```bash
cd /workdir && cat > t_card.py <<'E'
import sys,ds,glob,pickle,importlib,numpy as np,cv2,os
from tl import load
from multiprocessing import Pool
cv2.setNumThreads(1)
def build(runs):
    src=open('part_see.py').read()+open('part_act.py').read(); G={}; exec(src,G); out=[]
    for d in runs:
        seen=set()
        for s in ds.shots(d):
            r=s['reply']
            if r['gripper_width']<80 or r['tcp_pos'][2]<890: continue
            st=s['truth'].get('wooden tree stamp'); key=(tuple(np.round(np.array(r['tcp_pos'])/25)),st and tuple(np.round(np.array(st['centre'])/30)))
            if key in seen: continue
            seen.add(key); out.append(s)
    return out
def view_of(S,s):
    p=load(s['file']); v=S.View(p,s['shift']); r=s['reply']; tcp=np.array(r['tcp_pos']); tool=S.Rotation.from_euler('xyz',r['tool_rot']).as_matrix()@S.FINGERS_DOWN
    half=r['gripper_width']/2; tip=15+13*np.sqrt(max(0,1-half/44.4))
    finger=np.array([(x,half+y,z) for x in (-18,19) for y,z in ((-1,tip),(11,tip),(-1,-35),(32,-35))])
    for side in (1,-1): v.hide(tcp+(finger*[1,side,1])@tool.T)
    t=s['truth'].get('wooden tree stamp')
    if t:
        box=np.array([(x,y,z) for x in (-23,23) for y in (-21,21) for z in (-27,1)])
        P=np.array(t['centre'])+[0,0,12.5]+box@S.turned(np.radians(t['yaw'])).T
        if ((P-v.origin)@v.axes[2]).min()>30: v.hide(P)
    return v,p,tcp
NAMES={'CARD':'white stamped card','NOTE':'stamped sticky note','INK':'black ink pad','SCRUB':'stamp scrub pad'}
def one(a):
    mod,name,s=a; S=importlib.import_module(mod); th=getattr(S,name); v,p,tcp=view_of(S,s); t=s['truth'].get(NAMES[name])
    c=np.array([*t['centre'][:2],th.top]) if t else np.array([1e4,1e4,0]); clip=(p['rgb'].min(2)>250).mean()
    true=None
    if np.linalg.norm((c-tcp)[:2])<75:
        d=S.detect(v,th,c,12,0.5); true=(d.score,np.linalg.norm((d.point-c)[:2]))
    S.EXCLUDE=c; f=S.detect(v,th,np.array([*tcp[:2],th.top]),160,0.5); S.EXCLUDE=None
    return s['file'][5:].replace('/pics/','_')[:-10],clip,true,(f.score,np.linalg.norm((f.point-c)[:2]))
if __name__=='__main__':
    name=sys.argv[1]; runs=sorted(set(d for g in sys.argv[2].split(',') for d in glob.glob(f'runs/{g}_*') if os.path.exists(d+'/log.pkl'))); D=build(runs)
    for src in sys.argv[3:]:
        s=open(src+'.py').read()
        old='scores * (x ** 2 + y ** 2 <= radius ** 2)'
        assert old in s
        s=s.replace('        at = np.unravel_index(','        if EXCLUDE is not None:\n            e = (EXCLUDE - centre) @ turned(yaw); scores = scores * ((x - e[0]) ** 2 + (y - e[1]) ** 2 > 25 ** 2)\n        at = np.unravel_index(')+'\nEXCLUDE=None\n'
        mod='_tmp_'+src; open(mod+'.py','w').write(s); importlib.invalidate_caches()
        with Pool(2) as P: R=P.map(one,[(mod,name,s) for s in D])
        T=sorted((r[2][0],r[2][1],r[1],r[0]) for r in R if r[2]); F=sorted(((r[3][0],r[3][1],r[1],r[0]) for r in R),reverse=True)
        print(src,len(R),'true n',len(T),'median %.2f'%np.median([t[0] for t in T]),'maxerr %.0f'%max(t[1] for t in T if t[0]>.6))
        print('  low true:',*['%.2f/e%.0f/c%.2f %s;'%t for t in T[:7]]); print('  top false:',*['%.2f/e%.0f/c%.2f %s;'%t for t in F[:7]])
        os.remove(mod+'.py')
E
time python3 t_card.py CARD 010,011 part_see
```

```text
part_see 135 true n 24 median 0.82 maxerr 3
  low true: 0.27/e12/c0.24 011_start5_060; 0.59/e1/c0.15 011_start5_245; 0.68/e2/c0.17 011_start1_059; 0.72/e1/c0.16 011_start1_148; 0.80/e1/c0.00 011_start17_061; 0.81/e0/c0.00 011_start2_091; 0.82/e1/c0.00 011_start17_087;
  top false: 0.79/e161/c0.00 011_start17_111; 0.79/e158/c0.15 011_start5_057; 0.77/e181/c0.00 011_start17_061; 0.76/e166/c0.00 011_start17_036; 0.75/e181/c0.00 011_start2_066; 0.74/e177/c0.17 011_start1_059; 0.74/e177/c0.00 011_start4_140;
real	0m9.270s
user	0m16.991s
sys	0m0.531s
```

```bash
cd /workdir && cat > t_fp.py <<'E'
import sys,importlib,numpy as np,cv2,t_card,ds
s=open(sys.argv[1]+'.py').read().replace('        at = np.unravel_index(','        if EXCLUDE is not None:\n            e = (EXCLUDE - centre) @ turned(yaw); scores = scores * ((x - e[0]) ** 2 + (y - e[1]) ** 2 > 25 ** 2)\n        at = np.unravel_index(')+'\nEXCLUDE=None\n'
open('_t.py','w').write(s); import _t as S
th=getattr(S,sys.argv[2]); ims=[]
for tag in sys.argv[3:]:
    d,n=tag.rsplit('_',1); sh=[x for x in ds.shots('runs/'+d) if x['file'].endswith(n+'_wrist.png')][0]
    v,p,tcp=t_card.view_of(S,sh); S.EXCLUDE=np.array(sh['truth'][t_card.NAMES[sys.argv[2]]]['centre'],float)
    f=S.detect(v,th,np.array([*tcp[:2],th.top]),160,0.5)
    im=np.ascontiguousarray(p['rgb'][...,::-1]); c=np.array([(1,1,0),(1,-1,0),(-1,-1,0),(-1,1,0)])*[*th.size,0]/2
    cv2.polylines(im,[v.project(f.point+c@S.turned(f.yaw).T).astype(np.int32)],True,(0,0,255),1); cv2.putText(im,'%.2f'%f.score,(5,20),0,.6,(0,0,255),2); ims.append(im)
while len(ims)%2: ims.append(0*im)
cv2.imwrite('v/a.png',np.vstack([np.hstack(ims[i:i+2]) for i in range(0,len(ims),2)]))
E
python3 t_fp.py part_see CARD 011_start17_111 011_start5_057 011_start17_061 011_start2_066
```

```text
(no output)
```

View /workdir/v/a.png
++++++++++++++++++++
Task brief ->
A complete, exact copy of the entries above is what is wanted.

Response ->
```bash
cd /workdir && cat > t_card.py <<'E'
import sys,ds,glob,pickle,importlib,numpy as np,cv2,os
from tl import load
from multiprocessing import Pool
cv2.setNumThreads(1)
def build(runs):
    src=open('part_see.py').read()+open('part_act.py').read(); G={}; exec(src,G); out=[]
    for d in runs:
        seen=set()
        for s in ds.shots(d):
            r=s['reply']
            if r['gripper_width']<80 or r['tcp_pos'][2]<890: continue
            st=s['truth'].get('wooden tree stamp'); key=(tuple(np.round(np.array(r['tcp_pos'])/25)),st and tuple(np.round(np.array(st['centre'])/30)))
            if key in seen: continue
            seen.add(key); out.append(s)
    return out
def view_of(S,s):
    p=load(s['file']); v=S.View(p,s['shift']); r=s['reply']; tcp=np.array(r['tcp_pos']); tool=S.Rotation.from_euler('xyz',r['tool_rot']).as_matrix()@S.FINGERS_DOWN
    half=r['gripper_width']/2; tip=15+13*np.sqrt(max(0,1-half/44.4))
    finger=np.array([(x,half+y,z) for x in (-18,19) for y,z in ((-1,tip),(11,tip),(-1,-35),(32,-35))])
    for side in (1,-1): v.hide(tcp+(finger*[1,side,1])@tool.T)
    t=s['truth'].get('wooden tree stamp')
    if t:
        box=np.array([(x,y,z) for x in (-23,23) for y in (-21,21) for z in (-27,1)])
        P=np.array(t['centre'])+[0,0,12.5]+box@S.turned(np.radians(t['yaw'])).T
        if ((P-v.origin)@v.axes[2]).min()>30: v.hide(P)
    return v,p,tcp
NAMES={'CARD':'white stamped card','NOTE':'stamped sticky note','INK':'black ink pad','SCRUB':'stamp scrub pad'}
def one(a):
    mod,name,s=a; S=importlib.import_module(mod); th=getattr(S,name); v,p,tcp=view_of(S,s); t=s['truth'].get(NAMES[name])
    c=np.array([*t['centre'][:2],th.top]) if t else np.array([1e4,1e4,0]); clip=(p['rgb'].min(2)>250).mean()
    true=None
    if np.linalg.norm((c-tcp)[:2])<75:
        d=S.detect(v,th,c,12,0.5); true=(d.score,np.linalg.norm((d.point-c)[:2]))
    S.EXCLUDE=c; f=S.detect(v,th,np.array([*tcp[:2],th.top]),160,0.5); S.EXCLUDE=None
    return s['file'][5:].replace('/pics/','_')[:-10],clip,true,(f.score,np.linalg.norm((f.point-c)[:2]))
if __name__=='__main__':
    name=sys.argv[1]; runs=sorted(set(d for g in sys.argv[2].split(',') for d in glob.glob(f'runs/{g}_*') if os.path.exists(d+'/log.pkl'))); D=build(runs)
    for src in sys.argv[3:]:
        s=open(src+'.py').read()
        old='scores * (x ** 2 + y ** 2 <= radius ** 2)'
        assert old in s
        s=s.replace('        at = np.unravel_index(','        if EXCLUDE is not None:\n            e = (EXCLUDE - centre) @ turned(yaw); scores = scores * ((x - e[0]) ** 2 + (y - e[1]) ** 2 > 25 ** 2)\n        at = np.unravel_index(')+'\nEXCLUDE=None\n'
        mod='_tmp_'+src; open(mod+'.py','w').write(s); importlib.invalidate_caches()
        with Pool(2) as P: R=P.map(one,[(mod,name,s) for s in D])
        T=sorted((r[2][0],r[2][1],r[1],r[0]) for r in R if r[2]); F=sorted(((r[3][0],r[3][1],r[1],r[0]) for r in R),reverse=True)
        print(src,len(R),'true n',len(T),'median %.2f'%np.median([t[0] for t in T]),'maxerr %.0f'%max(t[1] for t in T if t[0]>.6))
        print('  low true:',*['%.2f/e%.0f/c%.2f %s;'%t for t in T[:7]]); print('  top false:',*['%.2f/e%.0f/c%.2f %s;'%t for t in F[:7]])
        os.remove(mod+'.py')
E
time python3 t_card.py CARD 010,011 part_see
```

```text
part_see 135 true n 24 median 0.82 maxerr 3
  low true: 0.27/e12/c0.24 011_start5_060; 0.59/e1/c0.15 011_start5_245; 0.68/e2/c0.17 011_start1_059; 0.72/e1/c0.16 011_start1_148; 0.80/e1/c0.00 011_start17_061; 0.81/e0/c0.00 011_start2_091; 0.82/e1/c0.00 011_start17_087;
  top false: 0.79/e161/c0.00 011_start17_111; 0.79/e158/c0.15 011_start5_057; 0.77/e181/c0.00 011_start17_061; 0.76/e166/c0.00 011_start17_036; 0.75/e181/c0.00 011_start2_066; 0.74/e177/c0.17 011_start1_059; 0.74/e177/c0.00 011_start4_140;
real	0m9.270s
user	0m16.991s
sys	0m0.531s
```

```bash
cd /workdir && cat > t_fp.py <<'E'
import sys,importlib,numpy as np,cv2,t_card,ds
s=open(sys.argv[1]+'.py').read().replace('        at = np.unravel_index(','        if EXCLUDE is not None:\n            e = (EXCLUDE - centre) @ turned(yaw); scores = scores * ((x - e[0]) ** 2 + (y - e[1]) ** 2 > 25 ** 2)\n        at = np.unravel_index(')+'\nEXCLUDE=None\n'
open('_t.py','w').write(s); import _t as S
th=getattr(S,sys.argv[2]); ims=[]
for tag in sys.argv[3:]:
    d,n=tag.rsplit('_',1); sh=[x for x in ds.shots('runs/'+d) if x['file'].endswith(n+'_wrist.png')][0]
    v,p,tcp=t_card.view_of(S,sh); S.EXCLUDE=np.array(sh['truth'][t_card.NAMES[sys.argv[2]]]['centre'],float)
    f=S.detect(v,th,np.array([*tcp[:2],th.top]),160,0.5)
    im=np.ascontiguousarray(p['rgb'][...,::-1]); c=np.array([(1,1,0),(1,-1,0),(-1,-1,0),(-1,1,0)])*[*th.size,0]/2
    cv2.polylines(im,[v.project(f.point+c@S.turned(f.yaw).T).astype(np.int32)],True,(0,0,255),1); cv2.putText(im,'%.2f'%f.score,(5,20),0,.6,(0,0,255),2); ims.append(im)
while len(ims)%2: ims.append(0*im)
cv2.imwrite('v/a.png',np.vstack([np.hstack(ims[i:i+2]) for i in range(0,len(ims),2)]))
E
python3 t_fp.py part_see CARD 011_start17_111 011_start5_057 011_start17_061 011_start2_066
```

```text
(no output)
```

View /workdir/v/a.png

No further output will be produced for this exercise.